Malgré les turbulences de l’industrie, il s’estime encore heureux d’avoir choisi ce métier. «Ce n’est pas facile, mais valorisant et gratifiant. J’ai travaillé avec mon père au début et il a toujours été là pour me supporter. Il m’a donné une chance pour me partir. C’est un peu grâce à lui que je fais cela et il dirait possiblement la même chose du sien.»

Celui-ci était d’ailleurs aux côtés de son fils quand il a effectué sa dernière livraison de «pitoune». «Le dernier voyage que j’ai fait le 5 novembre, mon père était avec moi et c’était important. On l’a vécu ensemble.
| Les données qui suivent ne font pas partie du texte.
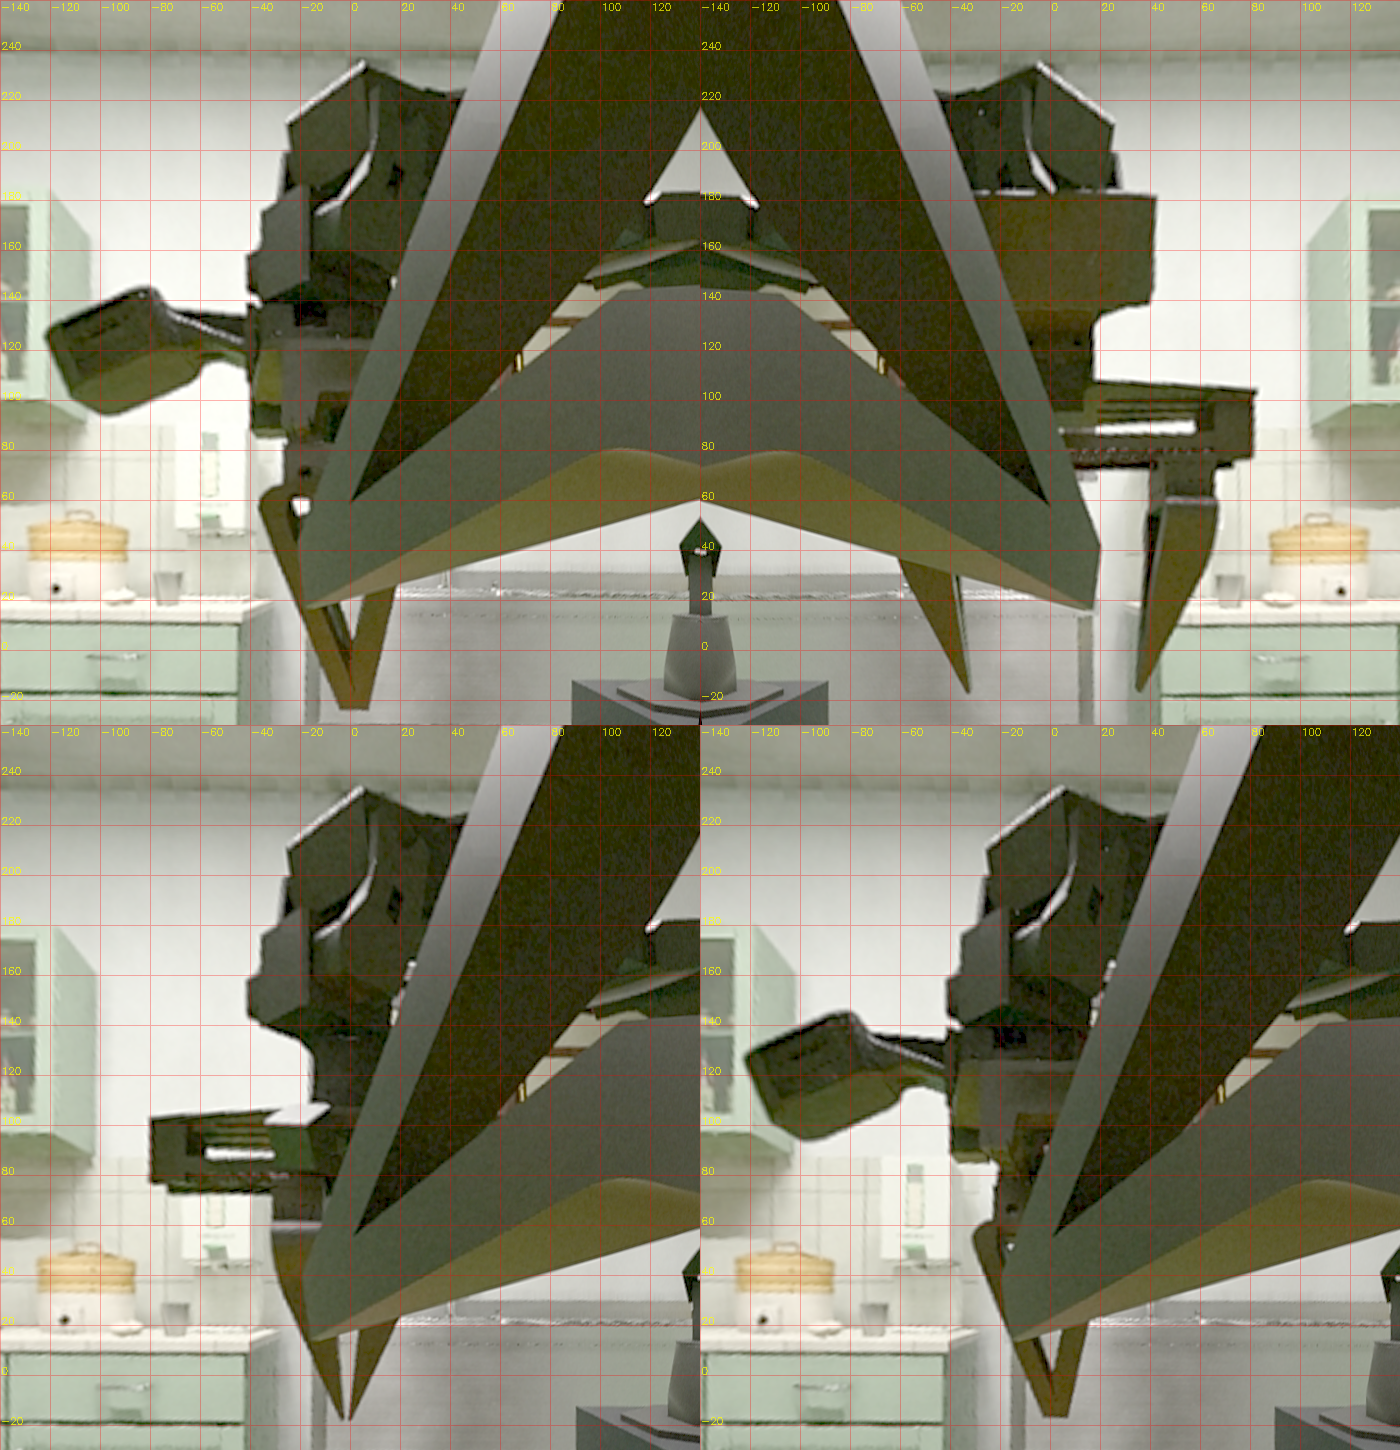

Quand j’étais p’tit gars, il fallait que je me cache dans le fond du camion pour passer la barrière aux usines. C’était lui qui était sur le siège du conducteur dans le temps et là c’était moi», raconte Christian Comeau en riant.

Les gens qui ont des boisés sont aujourd’hui moins nombreux à s’en occuper, alors être en équipe avec des gens lui permet de toujours avoir du travail devant lui, illustre-t-il. «Je travaille avec des propriétaires de multifonctionnelles qui sont mes partenaires pour ainsi dire. Ce n’est pas la fin de l’entreprise. C’est la fin d’une époque. C’est une transformation, une évolution et il pourrait y en avoir d’autres dans le futur.»